In a study reported in The Lancet, Strongman et al found that survivors of most site-specific cancers had an increased risk for one or more cardiovascular diseases during follow-up compared with a matched control group of patients without cancer.
This population-based cohort study employed multiple linked electronic health records databases in the United Kingdom to identify cohorts of survivors of the 20 most common cancers who were alive 12 months after diagnosis, and controls with no history of cancer matched for age, sex, and general practice.

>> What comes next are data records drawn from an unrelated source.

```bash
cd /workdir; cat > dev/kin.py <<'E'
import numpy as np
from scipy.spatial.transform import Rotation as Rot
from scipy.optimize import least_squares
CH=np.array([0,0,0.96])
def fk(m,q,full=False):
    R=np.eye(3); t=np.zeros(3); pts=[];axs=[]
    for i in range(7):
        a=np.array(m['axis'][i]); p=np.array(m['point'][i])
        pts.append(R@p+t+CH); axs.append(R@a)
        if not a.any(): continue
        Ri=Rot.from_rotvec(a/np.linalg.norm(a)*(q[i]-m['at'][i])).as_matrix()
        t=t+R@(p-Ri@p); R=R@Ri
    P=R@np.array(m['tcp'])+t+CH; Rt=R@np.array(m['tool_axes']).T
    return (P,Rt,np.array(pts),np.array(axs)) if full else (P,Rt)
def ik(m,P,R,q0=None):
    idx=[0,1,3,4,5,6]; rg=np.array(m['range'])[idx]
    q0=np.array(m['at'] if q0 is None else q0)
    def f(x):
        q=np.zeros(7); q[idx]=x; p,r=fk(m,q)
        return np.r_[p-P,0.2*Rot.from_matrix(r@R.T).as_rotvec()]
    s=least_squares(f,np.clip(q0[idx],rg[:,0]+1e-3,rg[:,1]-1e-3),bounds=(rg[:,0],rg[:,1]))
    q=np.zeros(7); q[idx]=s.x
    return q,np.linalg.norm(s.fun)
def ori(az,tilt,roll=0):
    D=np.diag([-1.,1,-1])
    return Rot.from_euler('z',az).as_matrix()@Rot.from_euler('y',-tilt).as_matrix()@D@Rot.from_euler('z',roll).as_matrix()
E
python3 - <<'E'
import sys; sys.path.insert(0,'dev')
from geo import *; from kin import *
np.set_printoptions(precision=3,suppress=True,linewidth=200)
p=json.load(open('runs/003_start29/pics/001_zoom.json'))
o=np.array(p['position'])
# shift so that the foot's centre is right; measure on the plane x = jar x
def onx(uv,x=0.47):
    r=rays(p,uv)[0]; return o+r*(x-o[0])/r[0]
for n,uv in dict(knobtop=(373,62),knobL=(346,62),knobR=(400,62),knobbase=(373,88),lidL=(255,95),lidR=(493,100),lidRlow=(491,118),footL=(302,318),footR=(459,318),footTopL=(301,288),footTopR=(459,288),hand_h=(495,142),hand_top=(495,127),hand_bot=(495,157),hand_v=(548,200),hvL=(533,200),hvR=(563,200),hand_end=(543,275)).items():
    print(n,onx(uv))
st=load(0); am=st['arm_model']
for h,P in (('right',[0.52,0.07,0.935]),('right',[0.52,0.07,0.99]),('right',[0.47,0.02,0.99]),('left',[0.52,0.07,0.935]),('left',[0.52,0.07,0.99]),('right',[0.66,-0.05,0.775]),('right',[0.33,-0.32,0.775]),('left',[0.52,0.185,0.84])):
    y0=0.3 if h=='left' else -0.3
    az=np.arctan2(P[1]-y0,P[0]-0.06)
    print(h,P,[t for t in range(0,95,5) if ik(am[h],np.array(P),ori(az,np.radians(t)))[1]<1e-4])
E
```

In total, the analysis included 126,120 patients with cancer (diagnosed between January 1990 and December 2015 still being followed up at least 1 year after diagnosis) and 523,541 matched controls.
The risk of venous thromboembolism was increased in survivors of 18 of 20 site-specific cancers, with adjusted hazard ratios ranging from 1.72 (95% confidence interval [CI] = 1.57–1.89) after prostate cancer to 9.72 (95% CI = 5.50–17.18) after pancreatic cancer. Although hazard ratios decreased over time, risk remained elevated more than 5 years after diagnosis.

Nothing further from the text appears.